Repeal all existing corporate tax breaks. A few years ago, when several groups looked at this, it was upwards of $50 million a year. Start with the Twitter tax break, and go from there.
Tax intangible assets. This one needs state legislation, but it’s a potential huge, huge way to fight economic inequality. Right now, San Francisco taxes Mark Zuckerberg on the value of his house in Noe Valley. If he buys a yacht and parks it at Fisherman’s Wharf, or buys a $10 million diamond ring, we tax that as property.
But we don’t tax the $50 billion or so he owns in Facebook stock. That’s “intangible” property.
Treat that as “real” property, like yachts and houses and jewelry (and why not?) and suddenly the state has no budget problems at all. There are billions and billions here – and if it’s done right, it all comes from the 1 percent.

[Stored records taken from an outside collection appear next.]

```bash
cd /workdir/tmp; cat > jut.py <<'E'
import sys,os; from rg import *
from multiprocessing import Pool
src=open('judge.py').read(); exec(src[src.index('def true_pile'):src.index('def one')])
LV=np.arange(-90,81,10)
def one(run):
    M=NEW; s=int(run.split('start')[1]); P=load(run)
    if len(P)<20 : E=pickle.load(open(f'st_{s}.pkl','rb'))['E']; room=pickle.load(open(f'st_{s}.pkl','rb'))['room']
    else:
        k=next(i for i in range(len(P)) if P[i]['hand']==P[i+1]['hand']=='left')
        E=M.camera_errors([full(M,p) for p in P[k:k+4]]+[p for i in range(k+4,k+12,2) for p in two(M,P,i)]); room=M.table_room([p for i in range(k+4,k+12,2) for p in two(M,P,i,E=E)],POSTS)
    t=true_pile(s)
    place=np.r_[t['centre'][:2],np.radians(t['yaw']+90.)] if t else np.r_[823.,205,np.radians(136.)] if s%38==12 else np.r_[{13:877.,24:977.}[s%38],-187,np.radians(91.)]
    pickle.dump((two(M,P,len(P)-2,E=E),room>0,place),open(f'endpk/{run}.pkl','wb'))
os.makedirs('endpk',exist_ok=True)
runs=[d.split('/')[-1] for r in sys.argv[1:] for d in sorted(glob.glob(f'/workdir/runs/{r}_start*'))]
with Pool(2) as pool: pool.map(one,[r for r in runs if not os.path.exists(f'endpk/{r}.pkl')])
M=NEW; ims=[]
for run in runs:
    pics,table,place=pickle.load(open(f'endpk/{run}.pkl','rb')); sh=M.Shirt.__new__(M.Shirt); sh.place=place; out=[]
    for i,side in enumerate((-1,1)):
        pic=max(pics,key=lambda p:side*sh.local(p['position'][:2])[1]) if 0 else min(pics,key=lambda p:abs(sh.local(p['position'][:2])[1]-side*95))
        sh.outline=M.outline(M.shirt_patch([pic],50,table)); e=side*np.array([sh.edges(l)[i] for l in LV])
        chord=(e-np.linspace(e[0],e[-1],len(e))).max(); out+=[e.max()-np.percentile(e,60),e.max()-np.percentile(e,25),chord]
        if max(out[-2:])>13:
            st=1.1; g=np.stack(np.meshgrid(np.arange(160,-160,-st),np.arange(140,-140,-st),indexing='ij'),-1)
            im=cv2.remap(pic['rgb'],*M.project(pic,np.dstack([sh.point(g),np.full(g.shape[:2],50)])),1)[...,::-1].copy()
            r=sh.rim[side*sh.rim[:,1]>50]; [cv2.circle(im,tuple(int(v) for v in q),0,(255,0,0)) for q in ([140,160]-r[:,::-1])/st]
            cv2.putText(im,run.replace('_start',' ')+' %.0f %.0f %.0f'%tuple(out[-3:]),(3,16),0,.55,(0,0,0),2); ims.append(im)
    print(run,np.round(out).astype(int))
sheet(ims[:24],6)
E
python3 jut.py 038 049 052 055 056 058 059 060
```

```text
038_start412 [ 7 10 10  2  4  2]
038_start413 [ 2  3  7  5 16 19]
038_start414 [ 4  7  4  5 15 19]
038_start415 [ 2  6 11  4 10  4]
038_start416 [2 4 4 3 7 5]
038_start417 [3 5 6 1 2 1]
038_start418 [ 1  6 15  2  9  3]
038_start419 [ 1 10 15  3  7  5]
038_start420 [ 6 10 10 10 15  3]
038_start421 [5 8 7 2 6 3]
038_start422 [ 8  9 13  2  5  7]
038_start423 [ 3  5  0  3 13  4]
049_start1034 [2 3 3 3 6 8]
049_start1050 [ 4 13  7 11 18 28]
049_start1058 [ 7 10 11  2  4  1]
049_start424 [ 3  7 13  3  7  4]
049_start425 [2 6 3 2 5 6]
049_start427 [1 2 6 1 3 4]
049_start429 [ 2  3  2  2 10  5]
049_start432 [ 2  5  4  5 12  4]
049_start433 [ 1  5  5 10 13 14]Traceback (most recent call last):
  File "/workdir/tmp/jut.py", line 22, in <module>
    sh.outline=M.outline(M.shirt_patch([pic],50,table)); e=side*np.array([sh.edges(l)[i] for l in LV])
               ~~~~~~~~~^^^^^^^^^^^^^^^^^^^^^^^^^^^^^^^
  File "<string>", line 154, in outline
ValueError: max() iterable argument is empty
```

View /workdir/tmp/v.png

Just do what the feds do with the estate tax – exempt, say, the first $5 million in value – and even upper-middle-class people with nice retirement funds don’t pay. Just the very rich.
Florida used to do this. It’s been talked about in the state of Washington. Since economic inequality is based even more on the wealth gap than the income gap, it would be a direct attack on Trumpism.
I don’t know if there’s a single Democrat in Sacramento with the courage to bring this up, but there ought to be.
I’m sure I’m missing some ideas, but this list is worth far more than what Trump and the GOP is going to cut from SF, and would allow the city to prosper, take care of the most needy, and demonstrate that we believe that taxing the rich to provide services for the poor and encouraging economic equality is actually good for the economy. I am open to all other ideas; please send them to me if you have them.
Much of this would have to go on the ballot, possibly in a special election, and it’s hard to get the voters to approve taxes. But maybe if all 11 supes and the mayor and the Democratic Party and every other civic institution that claims to want to fight Trump supported it — and the tech moguls and our great Democratic Party donors who who claim they want to fight Trump kicked in the money it would take for an effective campaign, and Rep. Nancy Pelosi, who has raised like half a billion dollars to elect Democrats to Congress, helped — we could do it.
This is San Francisco. We believe as liberal Democrats that the post-War model of high progressive taxes, union representation, economic equality, and a strong middle class was the best thing that ever happened to the US economy. We know that the neo-liberal model of tax cuts for the rich, privatization of public services, and austerity for the poor and working class was a demonstrable failure.
We all agree on that, right?
So let’s fight Trump by challenging his agenda, radically, right here in SF.
Or are we really Democrats? Do we really want to take on Trumpism – if it means offending our own local rich people and big corporations?
That’s what I want to see City Hall answer in 2017.